Dalam mata kuliah Hukum Kontrak Dagang Internasional, saya diajarkan oleh pak Dr. Agus Broto Susilo, MA.,SH. Beliau sangat kritis dalam setiap pelajaran dan selalu memberikan pengetahuan yang baru setiap kali bertatap muka di kelas. Wawasan beliau sangat luas dibidang hukum dan pertahanan, maka tidak heran beliau sekarang menjadi staf ahli di Kementerian Pertahanan. Mengawali pembelajaran beliau menanyakan mengenai tugas terstruktur I yang telah beliau suruh pada pertemuan sebelumnya. Adapun tugas tersebut adalah bagaimanan posisi hukum kontrak dagang internasional dalam hukum perdata internasional dan apa perbedaan negara sebagai entitas privat dan entitas publik dalam sistem hukum internasional. Kami sudah memberikan jawaban masing-masing yang dikumpulkan oleh beliau. Saya merasakan bahwa jabawan saya masih kurang yakin sehingga saya dengan agak berani menanyakan kepada beliau jawaban sesungguhnya.
Beliau mulai menjawab dari perbedaan antara entitas negara sebagai privat dan publik di dalam hukum perdata internasional. Syarat sebuah negara adalah mempunyai masyarakat, berdaulat, wilayah dan diakui oleh internasional. Nah, negara sebagai subjek hukum publim ketika posisi negara membicarakan mengenai kewilayahannya, akan tetapi selain membicarakan kewilayahan, maka negara akan menjadi subjek hukum privat. Misalnya, ketika Indonesia membicarakan mengenai bata-batas teritorial dengan Malaysia, maka Indonesia menjadi entitas hukum publik, sebaliknya ketika Indonesia membicarakan atau membuat kontrak dengan Malaysia mengenai pengelolaan CPO, maka Indonesia menjadi entitas privat. Kemudian beliau menjelaskan lagi, karena kontrak dagang Internasional merupakan sebua sistem hukum privat (diluar kewilayahan) maka posisi hukum kontrak dagang internasional di dalam hukum perdata internasional adalah sebagai hukum privat.
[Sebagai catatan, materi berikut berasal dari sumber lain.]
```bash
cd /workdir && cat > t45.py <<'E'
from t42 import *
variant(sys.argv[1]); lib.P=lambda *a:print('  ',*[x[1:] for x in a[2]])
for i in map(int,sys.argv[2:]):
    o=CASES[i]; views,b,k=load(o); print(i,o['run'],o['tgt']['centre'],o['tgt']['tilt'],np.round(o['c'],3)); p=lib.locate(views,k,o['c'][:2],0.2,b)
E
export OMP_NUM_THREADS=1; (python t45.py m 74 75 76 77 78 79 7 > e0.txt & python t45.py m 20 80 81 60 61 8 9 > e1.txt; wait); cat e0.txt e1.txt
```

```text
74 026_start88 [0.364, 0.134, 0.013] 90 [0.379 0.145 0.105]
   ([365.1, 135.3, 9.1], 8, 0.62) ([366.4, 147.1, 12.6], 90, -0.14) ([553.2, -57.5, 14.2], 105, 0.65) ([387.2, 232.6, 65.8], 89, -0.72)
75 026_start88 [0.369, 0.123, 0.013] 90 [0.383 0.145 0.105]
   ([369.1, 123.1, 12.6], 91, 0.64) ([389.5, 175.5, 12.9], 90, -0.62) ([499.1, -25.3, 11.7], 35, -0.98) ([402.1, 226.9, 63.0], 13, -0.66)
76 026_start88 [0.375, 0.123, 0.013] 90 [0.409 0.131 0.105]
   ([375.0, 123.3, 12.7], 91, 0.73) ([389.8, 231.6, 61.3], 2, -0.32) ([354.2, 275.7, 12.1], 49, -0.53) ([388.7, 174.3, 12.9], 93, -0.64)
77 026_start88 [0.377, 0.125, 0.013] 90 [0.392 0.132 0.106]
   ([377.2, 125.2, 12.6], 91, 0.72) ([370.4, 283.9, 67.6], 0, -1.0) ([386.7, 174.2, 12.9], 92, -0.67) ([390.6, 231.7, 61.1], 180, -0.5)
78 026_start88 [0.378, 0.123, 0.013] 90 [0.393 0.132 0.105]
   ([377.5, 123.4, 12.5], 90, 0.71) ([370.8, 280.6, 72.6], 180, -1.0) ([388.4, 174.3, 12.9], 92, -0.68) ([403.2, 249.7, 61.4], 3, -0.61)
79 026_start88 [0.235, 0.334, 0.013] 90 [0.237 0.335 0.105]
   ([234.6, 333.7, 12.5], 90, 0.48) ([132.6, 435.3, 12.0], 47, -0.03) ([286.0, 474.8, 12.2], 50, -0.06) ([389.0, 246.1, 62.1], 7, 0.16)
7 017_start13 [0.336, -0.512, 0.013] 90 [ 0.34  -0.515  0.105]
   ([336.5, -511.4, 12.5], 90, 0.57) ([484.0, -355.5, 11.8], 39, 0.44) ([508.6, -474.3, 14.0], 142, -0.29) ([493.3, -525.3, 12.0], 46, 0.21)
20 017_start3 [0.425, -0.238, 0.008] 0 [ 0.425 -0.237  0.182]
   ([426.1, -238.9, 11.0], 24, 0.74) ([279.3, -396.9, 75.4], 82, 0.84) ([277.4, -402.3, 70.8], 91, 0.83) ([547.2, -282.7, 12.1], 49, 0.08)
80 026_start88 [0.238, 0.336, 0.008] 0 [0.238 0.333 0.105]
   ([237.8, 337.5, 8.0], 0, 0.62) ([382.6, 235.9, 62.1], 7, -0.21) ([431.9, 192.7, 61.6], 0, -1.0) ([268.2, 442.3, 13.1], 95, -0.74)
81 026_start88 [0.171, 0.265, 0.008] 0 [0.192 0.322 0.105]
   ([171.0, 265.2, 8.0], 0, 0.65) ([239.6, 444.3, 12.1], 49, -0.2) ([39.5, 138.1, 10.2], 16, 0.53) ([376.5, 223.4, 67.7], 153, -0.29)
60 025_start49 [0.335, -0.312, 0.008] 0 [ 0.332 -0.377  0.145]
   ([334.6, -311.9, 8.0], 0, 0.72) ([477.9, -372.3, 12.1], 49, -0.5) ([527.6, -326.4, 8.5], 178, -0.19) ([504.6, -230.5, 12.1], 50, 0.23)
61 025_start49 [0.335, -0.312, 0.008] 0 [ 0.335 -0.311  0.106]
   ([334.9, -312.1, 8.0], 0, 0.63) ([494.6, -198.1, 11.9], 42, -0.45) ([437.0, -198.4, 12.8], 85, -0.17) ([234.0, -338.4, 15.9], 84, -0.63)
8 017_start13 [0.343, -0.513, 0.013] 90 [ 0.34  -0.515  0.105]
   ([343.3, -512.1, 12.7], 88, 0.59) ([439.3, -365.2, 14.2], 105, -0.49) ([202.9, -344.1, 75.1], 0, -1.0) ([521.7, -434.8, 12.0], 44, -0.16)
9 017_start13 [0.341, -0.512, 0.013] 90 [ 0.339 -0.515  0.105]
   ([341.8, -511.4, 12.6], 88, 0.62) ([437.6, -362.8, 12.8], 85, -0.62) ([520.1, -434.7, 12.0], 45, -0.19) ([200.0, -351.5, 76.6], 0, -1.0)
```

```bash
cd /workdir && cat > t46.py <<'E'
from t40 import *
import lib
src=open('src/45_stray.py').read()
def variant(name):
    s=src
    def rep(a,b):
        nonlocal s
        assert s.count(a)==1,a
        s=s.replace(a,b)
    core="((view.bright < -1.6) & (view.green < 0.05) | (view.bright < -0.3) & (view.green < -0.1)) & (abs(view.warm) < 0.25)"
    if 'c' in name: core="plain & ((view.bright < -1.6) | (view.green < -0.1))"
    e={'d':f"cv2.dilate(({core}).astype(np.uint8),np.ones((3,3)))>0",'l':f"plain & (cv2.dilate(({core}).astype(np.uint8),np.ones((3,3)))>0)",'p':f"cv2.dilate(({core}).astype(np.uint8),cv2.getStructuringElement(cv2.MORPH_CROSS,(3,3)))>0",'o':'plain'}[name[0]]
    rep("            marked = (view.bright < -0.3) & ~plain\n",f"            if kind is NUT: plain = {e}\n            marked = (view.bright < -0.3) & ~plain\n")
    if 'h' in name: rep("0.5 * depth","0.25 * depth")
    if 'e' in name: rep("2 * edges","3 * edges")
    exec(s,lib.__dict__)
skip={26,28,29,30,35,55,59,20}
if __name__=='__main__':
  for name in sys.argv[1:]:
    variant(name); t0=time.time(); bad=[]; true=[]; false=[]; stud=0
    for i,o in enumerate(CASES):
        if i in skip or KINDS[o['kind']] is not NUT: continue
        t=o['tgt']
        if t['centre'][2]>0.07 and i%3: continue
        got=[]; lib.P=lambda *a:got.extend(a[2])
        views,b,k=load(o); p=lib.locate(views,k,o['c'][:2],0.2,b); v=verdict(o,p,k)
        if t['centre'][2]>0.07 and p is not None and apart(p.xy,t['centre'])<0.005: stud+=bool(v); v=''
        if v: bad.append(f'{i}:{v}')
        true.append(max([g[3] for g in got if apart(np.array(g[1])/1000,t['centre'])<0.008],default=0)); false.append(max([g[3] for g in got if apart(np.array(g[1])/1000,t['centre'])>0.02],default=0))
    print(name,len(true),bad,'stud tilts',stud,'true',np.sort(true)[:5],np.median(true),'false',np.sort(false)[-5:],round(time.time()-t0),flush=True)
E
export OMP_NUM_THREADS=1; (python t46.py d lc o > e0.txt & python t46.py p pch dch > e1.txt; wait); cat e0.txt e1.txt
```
Mendengar jawaban beliau saya merasa puas karena sejalan dengan jawaban yang sudah saya kumpulkan sebelumnya.
Sebelum materi perkuliahan dilanjutkan, saya dengan iseng bertanya kepada beliau. pertanyaan saya kira-kira seperti ini: "Ijin pak, menanggapi mengenai kontrak dagang internasional ini, saya ingin bertanya, kalau memang dalam sistem hukum perdata internasional kontrak dagang internasiona merupakan privat, dan negara bisa bertindak sebagi entitas privat dalam perdangan internasional, kenapa para instansi di negara kita ini sangat senang melakukan pengadaan baik barang dan jasa menggunakan pihak ketiga?. Mendengar pertanyaan saya itu, beliau langsung tersenyum karena beliau memang sangat aktif menyusun klausul kontrak di Kementerian pertahanan dalam hal pembelian Alutsista dari luar negeri. Beliau menjawab bahwa negara kita ini sangat suka dengan makelar tidak tau kenapa, mungkin karena makelar itu bisa mendatangkan pundi-pundi rupiah bagi mereka yang berhasil melakukan kerjasama. Tidak bisa dipungkiri ketika menggunakan pihak ketiga (G2B2G) dimana bussiness menjadi perantara antara 2 negara yang berbeda untuk melakukan kontrak maka tidak mungkin tidak ada yang bisa dihasilkan pundi2 rupiah dari kegiatan tersebut. Makanya dalam hal pengadaan alutsista, saya sangat mendukung adanya peraturan pelaksanaa Undang-Undang Nomor 16 Tahun 2012 tentang Industri Pertahanan, karena di dalam UU tersebut secara gamblang dikatakan bahwa pengadaan alutsista harus melalui mekanisme G2G.
Saya lumayan senang mendengar hal tersebut, karena memang pembelian alutsista menggunakan makelar akan sangat merugikan negara karena kerawanan markup anggaran yang cukup besar.